When David Starr Jordan, whose own laboratory was significantly damaged by the earthquake, came to take a look at his mentor's statue, he heard someone quip: "Agassiz was great in the abstract but not in the concrete," a sentiment Jordan liked so much that he reported it in his autobiography. It was a good joke, to be sure, but Jordan himself must have known that it wasn't true. Agassiz's greatest quality was precisely his concreteness. What students most remembered about his lectures were the specimens he brought to class, pulling them out of his pockets as he asked his audience to touch them, or the illustrations he skillfully sketched on the blackboard. Coming from the mountains of Switzerland, where he and his assistants had spent more time than in the classrooms of the local college, Agassiz emphasized the value of fieldwork to his American students—the only way, as he put it, to "catch nature in the act" or, in his native French, "prendre la nature sur le fait." He established the first oceanographic laboratory in the history of American science on the shore of Nahant, where "hundreds of ... medusae might be seen floating together in the deep glass bowls."

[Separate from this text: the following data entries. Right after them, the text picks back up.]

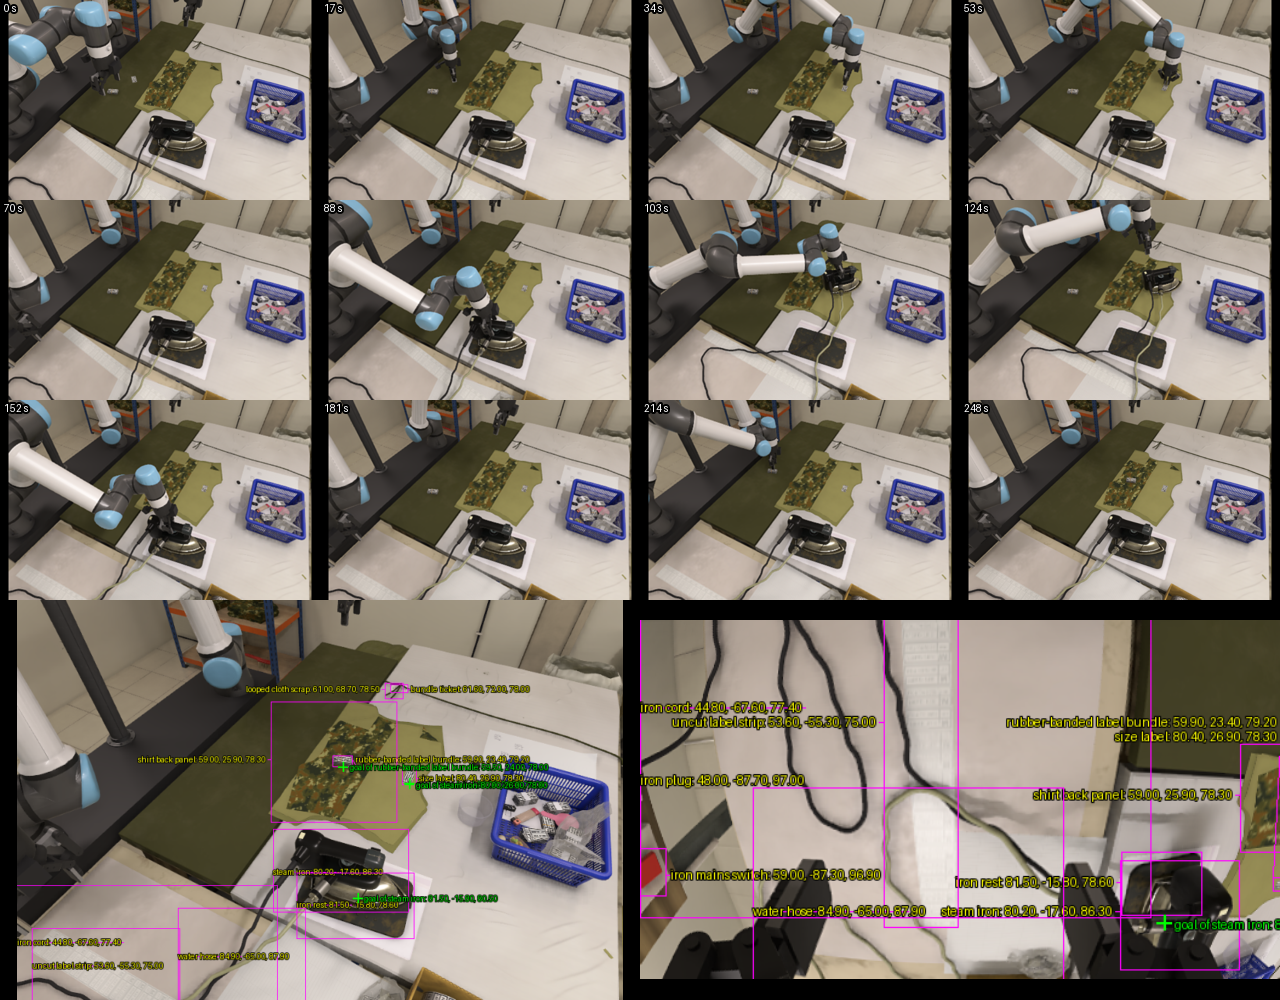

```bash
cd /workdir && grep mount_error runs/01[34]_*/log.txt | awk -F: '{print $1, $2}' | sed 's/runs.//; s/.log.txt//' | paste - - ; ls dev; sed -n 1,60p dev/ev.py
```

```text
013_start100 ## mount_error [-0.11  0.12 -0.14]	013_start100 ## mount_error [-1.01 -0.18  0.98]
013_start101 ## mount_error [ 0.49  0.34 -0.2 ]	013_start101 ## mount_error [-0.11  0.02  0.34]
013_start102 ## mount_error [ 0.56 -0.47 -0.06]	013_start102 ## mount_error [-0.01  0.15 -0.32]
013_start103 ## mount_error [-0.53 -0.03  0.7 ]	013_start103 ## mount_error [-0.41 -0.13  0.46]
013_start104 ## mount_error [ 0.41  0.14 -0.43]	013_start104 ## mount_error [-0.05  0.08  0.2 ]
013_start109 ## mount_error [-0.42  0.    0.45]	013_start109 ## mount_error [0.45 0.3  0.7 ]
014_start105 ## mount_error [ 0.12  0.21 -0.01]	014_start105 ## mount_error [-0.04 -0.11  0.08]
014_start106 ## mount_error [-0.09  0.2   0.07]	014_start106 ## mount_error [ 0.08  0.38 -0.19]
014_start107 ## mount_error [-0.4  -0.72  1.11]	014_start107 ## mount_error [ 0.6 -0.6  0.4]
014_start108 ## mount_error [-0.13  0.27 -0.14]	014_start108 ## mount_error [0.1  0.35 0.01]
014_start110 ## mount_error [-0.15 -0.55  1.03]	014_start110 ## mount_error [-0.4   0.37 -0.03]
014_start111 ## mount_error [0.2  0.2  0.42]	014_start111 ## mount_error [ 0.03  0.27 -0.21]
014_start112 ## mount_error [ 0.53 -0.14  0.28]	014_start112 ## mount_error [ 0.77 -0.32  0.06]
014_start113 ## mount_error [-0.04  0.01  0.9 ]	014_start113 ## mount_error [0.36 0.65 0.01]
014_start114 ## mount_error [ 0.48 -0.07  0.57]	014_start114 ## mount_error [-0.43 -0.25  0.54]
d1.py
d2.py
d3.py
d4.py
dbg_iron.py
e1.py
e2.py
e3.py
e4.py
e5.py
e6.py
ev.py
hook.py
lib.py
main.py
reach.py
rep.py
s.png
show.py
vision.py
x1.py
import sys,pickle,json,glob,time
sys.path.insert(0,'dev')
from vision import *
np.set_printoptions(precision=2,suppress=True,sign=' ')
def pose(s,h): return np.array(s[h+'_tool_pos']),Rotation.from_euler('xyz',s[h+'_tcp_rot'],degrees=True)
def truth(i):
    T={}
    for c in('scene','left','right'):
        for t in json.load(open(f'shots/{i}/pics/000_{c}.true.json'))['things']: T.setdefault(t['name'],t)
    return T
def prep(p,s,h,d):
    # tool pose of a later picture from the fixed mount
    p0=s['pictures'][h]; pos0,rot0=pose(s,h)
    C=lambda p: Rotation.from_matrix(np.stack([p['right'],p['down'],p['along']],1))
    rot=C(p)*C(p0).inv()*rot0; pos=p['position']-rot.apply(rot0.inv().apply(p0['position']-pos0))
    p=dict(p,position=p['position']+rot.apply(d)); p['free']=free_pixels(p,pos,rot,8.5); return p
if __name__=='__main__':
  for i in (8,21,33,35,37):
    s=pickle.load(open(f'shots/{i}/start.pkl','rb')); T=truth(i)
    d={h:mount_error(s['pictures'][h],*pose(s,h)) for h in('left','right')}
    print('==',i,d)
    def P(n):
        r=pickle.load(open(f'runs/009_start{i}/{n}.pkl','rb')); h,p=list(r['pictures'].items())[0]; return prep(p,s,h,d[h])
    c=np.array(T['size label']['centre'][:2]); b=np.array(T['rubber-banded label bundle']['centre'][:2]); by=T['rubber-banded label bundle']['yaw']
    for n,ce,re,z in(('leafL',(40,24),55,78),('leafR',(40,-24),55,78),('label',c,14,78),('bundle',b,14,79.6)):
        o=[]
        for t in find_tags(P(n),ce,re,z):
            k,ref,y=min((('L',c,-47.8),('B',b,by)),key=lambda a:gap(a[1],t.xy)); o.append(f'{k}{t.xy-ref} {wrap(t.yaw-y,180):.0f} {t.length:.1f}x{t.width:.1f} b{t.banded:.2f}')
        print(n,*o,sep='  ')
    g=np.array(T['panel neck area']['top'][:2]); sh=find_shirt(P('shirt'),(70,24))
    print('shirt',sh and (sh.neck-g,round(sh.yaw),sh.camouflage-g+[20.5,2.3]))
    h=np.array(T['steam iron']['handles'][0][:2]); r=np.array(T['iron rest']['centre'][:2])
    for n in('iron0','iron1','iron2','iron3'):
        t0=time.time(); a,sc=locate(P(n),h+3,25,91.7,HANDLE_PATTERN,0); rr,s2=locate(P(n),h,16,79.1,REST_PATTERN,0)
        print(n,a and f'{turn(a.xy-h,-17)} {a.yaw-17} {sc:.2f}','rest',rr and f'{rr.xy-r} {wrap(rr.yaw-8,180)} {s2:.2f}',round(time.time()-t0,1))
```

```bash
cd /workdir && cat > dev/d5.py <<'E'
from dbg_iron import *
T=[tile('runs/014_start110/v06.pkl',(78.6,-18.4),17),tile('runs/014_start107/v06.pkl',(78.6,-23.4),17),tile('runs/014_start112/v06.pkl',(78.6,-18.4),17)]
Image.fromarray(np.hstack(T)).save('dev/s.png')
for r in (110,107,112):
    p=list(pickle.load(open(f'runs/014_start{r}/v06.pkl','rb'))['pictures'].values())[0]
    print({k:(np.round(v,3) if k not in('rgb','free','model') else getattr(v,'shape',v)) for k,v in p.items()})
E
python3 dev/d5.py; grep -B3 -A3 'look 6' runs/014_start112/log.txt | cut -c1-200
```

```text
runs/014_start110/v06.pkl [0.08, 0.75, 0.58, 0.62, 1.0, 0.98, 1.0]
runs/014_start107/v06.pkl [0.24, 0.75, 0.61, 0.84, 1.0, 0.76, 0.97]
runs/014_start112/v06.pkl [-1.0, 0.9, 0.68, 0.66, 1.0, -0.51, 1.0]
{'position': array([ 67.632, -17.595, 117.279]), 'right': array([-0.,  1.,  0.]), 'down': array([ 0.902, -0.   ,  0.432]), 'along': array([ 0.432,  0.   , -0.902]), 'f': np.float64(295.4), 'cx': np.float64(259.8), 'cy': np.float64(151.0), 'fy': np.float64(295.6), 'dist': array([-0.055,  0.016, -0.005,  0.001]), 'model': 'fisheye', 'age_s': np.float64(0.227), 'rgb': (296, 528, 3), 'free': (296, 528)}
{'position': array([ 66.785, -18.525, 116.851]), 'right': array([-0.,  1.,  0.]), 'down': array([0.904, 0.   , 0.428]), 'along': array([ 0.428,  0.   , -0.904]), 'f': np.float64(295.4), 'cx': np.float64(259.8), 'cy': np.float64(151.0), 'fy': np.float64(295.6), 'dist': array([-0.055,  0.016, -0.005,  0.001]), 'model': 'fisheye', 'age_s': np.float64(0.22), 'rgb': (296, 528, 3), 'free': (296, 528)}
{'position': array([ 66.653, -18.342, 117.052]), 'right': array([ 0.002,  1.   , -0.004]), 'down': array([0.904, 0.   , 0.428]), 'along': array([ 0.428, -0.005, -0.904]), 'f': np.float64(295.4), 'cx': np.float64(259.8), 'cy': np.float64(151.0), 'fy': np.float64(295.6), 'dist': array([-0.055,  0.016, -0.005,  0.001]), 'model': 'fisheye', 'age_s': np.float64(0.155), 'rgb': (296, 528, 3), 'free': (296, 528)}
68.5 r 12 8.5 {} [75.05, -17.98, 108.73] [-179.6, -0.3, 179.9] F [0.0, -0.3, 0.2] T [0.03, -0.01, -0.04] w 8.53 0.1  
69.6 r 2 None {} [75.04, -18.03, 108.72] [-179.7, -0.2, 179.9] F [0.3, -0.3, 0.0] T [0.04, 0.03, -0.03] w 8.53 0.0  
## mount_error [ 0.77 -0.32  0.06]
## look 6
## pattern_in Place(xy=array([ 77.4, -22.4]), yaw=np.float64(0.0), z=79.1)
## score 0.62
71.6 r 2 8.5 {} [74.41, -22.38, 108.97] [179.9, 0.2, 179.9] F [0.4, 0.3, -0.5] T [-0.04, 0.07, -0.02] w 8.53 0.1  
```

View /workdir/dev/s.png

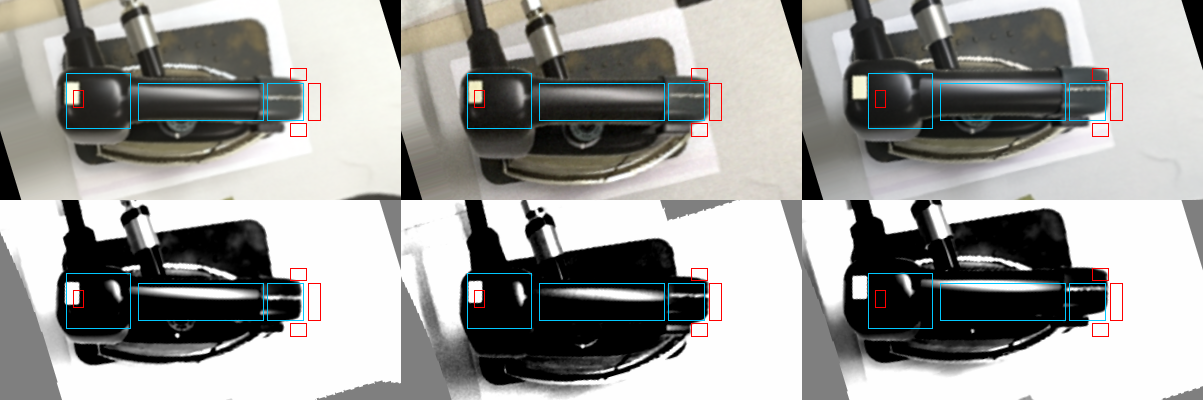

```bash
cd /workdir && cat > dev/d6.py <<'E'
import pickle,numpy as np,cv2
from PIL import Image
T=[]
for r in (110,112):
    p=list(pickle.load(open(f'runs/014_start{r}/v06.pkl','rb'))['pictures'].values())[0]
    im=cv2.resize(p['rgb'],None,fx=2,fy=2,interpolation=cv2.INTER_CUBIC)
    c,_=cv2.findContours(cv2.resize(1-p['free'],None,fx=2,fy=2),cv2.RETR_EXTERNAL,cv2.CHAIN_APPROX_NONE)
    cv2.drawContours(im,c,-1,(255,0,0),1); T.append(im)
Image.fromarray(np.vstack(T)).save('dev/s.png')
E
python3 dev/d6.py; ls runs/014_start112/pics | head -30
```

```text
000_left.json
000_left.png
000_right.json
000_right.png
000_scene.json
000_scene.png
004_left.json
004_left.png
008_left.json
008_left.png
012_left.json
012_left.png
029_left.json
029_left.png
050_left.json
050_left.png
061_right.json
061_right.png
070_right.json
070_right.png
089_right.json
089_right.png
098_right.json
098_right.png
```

But Agassiz was also an unabashed, visceral racist; it was for his benefit that the now infamous Zealy daguerreotypes of enslaved people (kept at Harvard's Peabody Museum) were taken. A new volume just published by Peabody University Press, To Make Their Own Way in the World, edited by Ilisa Barbash, Molly Rogers, and Deborah Willis, offers the most fully contextualized account yet of these images as well as of Agassiz's involvement in their production.
Whether the Stanford committee realized it nor not, Agassiz would have welcomed the rationale behind the committee's recommendation to relocate his statue instead of removing it and to treat it as an object lesson in "rock rheology." Whether he would have appreciated that he himself had become the object in question is less obvious. But it seems abundantly clear that, Percy Blodget's cockiness notwithstanding, we remain beholden to the past Agassiz embodies. The most important lesson Agassiz teaches us—one reinforced and fully explored by the essays in To Make Their Own Way in the World—is that whatever we might prize about that past (e.g. having inaugurated a new way of learning about the world that has reformed our academic practice) is inextricably tied to those aspects of it (e.g. the legacy of pervasive racism) that we would have hoped to have discarded but that continue to cripple our political and personal lives today. We have not become modern yet, not by a long shot.